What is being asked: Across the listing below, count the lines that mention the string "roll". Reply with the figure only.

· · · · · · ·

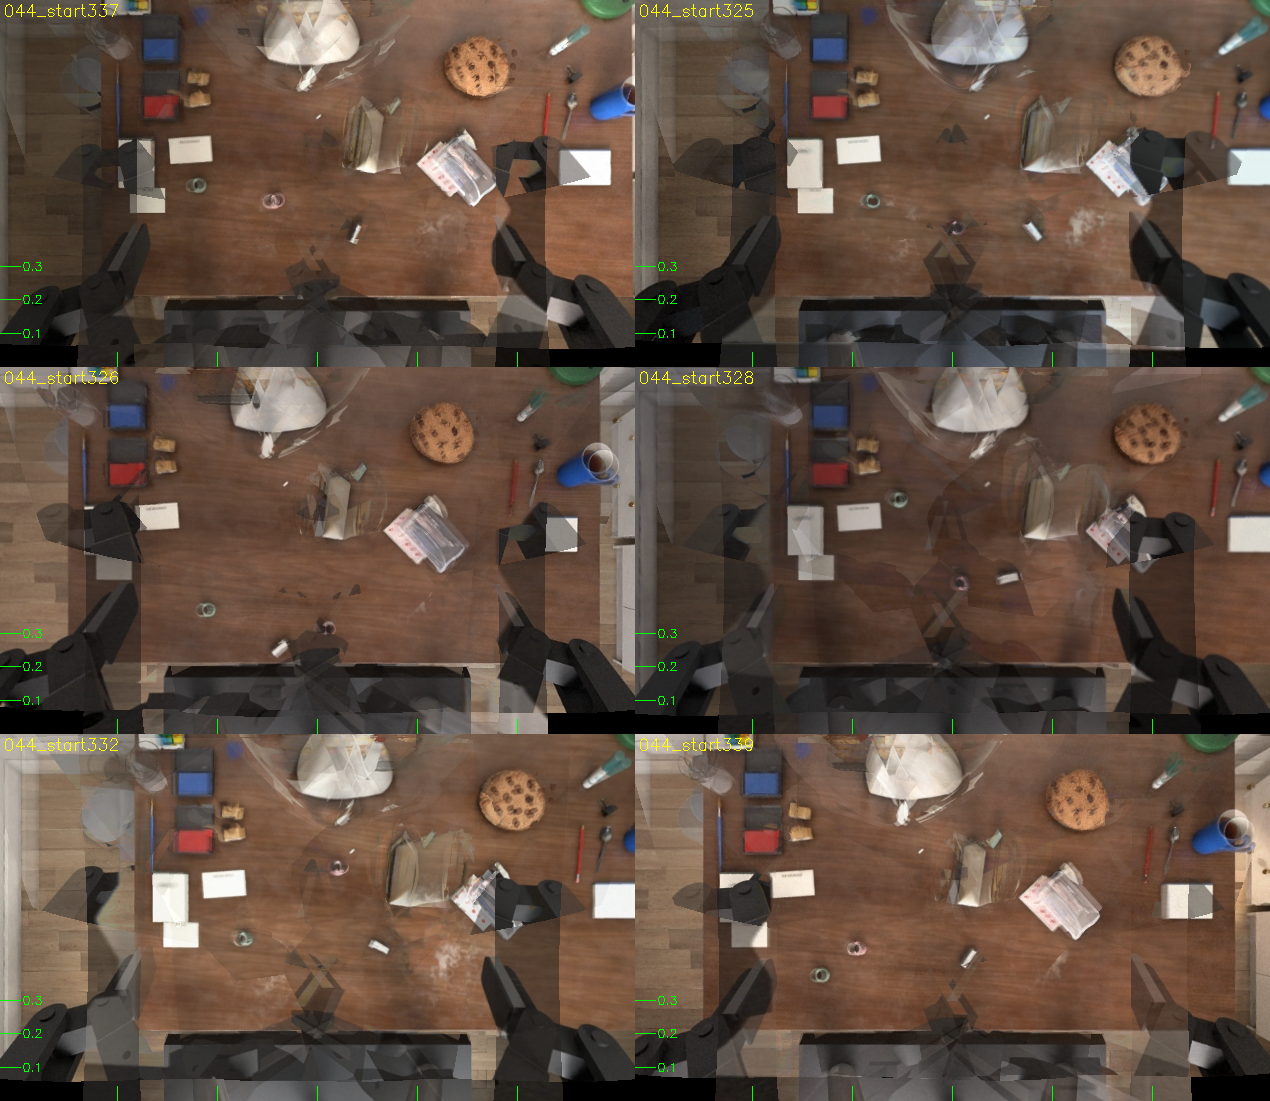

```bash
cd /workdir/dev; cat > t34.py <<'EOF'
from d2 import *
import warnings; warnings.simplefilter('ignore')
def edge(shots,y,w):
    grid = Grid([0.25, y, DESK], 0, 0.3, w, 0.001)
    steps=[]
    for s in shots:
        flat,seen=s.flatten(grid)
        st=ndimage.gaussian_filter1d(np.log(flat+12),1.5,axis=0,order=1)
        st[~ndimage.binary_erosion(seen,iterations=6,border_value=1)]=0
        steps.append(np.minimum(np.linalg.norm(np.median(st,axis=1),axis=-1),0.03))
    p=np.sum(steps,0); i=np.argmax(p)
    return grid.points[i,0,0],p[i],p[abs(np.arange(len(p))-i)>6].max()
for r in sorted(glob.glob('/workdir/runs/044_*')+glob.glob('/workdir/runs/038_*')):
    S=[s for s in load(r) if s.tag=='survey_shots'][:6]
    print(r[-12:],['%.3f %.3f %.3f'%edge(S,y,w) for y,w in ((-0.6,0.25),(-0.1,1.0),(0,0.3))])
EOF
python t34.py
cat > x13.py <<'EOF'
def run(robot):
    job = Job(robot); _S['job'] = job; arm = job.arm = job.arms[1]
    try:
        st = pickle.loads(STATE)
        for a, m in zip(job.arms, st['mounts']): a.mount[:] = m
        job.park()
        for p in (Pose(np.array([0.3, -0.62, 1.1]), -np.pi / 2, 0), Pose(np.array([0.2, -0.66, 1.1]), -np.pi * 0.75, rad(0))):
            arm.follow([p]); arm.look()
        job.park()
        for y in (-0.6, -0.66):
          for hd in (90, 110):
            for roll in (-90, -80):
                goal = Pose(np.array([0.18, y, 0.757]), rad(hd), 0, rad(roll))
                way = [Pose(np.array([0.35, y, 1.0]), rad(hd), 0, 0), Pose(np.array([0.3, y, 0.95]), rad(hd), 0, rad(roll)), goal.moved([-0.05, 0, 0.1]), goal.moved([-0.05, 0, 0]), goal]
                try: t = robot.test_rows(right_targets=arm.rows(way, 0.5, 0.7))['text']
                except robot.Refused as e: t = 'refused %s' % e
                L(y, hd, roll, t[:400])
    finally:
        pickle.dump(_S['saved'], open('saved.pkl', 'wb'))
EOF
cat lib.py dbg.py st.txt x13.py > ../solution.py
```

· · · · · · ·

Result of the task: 4